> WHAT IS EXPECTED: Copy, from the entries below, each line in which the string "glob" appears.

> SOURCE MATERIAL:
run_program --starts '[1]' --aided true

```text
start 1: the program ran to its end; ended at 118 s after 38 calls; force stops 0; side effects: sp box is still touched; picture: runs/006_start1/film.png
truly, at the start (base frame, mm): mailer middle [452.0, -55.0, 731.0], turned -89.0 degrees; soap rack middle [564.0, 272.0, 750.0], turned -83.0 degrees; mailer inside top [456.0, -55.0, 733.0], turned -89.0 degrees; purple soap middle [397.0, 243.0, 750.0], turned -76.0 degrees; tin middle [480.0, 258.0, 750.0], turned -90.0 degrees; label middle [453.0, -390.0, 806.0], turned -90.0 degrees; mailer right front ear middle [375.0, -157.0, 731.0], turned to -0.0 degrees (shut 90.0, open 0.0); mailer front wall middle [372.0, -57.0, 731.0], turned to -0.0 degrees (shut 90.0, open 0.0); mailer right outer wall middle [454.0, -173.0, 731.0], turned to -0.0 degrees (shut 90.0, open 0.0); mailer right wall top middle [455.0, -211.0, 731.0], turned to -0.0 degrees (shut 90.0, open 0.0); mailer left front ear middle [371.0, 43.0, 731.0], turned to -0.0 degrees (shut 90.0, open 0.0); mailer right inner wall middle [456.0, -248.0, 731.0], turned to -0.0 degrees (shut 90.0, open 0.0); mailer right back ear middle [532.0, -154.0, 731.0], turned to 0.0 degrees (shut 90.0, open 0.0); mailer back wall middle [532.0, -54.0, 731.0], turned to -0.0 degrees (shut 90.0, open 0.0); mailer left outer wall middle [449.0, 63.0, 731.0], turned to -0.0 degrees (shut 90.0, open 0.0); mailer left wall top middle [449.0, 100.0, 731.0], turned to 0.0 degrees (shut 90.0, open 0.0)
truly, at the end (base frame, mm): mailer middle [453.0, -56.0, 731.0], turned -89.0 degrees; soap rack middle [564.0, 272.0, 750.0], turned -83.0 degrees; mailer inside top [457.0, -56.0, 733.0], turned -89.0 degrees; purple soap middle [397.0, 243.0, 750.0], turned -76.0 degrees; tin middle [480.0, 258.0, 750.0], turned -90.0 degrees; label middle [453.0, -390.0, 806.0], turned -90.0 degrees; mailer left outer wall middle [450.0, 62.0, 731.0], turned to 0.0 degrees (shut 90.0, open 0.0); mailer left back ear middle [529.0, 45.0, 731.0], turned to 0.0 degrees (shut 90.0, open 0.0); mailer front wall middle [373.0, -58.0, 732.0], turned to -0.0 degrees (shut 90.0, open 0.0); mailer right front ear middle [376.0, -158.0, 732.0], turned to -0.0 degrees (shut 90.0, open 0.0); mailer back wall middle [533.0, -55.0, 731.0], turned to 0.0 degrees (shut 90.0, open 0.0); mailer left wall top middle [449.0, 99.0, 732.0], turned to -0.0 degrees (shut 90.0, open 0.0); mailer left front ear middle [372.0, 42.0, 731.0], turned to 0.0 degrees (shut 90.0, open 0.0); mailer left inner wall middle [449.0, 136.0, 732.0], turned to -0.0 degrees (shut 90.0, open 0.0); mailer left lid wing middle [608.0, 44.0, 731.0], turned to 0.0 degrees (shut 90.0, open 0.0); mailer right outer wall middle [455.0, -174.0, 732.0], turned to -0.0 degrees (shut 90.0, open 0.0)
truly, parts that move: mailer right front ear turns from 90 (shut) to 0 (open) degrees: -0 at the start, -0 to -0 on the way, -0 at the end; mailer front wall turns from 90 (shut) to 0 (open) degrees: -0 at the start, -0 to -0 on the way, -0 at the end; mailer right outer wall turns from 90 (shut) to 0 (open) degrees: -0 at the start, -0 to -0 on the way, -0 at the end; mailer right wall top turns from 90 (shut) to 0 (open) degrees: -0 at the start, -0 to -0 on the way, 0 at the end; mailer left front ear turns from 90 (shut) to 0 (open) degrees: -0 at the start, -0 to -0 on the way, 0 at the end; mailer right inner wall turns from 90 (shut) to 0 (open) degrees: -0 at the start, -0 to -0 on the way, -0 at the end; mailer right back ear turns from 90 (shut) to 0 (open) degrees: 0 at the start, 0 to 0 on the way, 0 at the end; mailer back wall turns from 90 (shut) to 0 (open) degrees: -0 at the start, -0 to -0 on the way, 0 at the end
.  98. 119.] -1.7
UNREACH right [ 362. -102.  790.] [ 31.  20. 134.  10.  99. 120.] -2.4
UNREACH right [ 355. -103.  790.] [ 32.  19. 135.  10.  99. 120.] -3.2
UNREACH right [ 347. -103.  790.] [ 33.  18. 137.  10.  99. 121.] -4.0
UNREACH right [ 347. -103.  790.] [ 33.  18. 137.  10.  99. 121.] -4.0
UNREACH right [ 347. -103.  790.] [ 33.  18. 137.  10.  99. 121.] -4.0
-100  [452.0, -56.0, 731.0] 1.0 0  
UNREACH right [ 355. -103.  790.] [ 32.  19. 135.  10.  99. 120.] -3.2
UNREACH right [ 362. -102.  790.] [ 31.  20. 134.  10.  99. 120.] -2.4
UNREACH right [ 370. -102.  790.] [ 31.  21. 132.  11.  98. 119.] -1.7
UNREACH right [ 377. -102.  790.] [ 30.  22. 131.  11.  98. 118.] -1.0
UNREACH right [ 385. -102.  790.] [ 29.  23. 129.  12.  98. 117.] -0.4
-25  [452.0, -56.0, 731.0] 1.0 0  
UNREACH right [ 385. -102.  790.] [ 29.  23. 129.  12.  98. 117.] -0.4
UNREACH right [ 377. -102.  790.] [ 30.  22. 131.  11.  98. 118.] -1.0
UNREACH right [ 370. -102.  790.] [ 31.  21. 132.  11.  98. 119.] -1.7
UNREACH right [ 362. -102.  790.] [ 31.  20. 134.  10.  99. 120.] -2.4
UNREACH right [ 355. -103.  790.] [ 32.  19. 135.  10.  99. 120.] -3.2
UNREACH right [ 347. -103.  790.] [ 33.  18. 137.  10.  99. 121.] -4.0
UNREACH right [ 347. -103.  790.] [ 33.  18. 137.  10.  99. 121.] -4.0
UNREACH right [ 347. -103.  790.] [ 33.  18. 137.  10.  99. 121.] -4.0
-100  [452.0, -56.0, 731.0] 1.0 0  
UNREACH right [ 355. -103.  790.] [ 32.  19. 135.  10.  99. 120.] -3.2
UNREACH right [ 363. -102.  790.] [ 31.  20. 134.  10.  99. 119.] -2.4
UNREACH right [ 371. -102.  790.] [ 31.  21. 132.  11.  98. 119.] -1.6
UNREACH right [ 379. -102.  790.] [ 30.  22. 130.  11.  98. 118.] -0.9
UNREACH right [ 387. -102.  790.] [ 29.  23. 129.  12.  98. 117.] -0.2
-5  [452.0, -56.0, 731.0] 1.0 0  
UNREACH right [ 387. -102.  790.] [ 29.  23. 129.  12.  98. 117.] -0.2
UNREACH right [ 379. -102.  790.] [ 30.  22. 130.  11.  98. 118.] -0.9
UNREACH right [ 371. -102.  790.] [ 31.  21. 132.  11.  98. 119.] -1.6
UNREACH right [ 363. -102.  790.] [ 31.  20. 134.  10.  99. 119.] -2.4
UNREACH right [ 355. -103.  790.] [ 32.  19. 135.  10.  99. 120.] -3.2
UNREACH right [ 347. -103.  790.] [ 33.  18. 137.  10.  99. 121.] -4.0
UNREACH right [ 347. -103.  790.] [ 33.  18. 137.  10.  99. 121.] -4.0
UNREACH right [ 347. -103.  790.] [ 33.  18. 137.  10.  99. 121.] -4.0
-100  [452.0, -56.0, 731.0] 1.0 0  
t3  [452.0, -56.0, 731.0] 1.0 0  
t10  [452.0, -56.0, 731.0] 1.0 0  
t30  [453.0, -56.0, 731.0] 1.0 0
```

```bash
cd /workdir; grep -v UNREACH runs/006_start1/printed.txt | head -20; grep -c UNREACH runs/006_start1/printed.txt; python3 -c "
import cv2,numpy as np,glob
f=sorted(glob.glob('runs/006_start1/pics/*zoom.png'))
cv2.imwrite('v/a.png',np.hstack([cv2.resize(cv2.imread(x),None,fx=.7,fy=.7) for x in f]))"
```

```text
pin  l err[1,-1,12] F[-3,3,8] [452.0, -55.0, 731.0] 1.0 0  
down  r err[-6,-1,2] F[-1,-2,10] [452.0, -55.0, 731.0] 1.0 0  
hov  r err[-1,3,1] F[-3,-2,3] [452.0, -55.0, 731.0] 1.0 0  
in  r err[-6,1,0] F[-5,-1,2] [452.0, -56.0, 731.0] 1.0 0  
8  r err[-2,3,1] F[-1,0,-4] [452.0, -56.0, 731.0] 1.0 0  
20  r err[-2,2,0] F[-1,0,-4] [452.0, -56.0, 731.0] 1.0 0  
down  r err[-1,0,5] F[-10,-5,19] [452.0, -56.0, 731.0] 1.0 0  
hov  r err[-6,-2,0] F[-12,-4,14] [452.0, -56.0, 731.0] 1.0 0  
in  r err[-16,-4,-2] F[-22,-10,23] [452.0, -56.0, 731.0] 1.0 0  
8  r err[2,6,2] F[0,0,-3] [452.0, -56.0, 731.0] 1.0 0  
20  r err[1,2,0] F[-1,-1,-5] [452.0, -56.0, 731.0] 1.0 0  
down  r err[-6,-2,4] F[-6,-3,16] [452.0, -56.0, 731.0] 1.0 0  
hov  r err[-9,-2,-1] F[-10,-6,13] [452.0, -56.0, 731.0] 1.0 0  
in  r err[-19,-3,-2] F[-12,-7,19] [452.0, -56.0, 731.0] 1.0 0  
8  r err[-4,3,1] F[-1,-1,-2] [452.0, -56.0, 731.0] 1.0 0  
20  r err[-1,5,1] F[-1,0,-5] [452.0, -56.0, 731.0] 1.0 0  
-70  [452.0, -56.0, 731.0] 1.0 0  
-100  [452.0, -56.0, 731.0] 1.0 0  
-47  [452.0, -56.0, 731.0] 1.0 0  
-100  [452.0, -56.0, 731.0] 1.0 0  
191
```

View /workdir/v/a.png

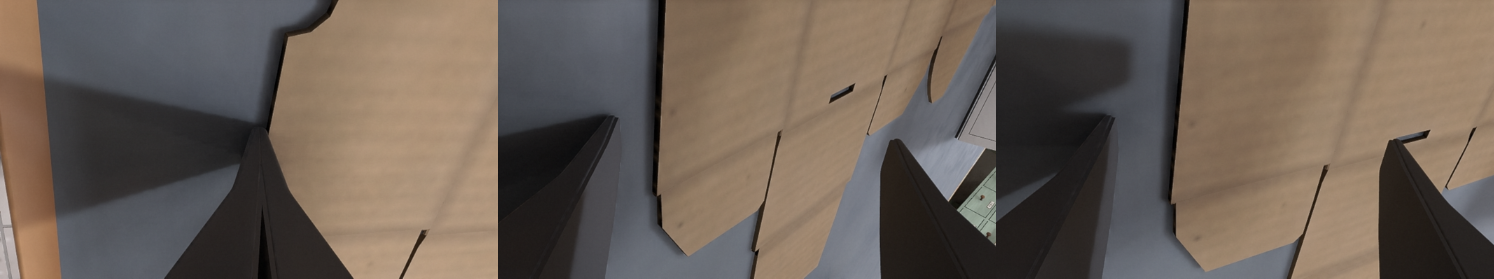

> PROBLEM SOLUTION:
import cv2,numpy as np,glob
f=sorted(glob.glob('runs/006_start1/pics/*zoom.png'))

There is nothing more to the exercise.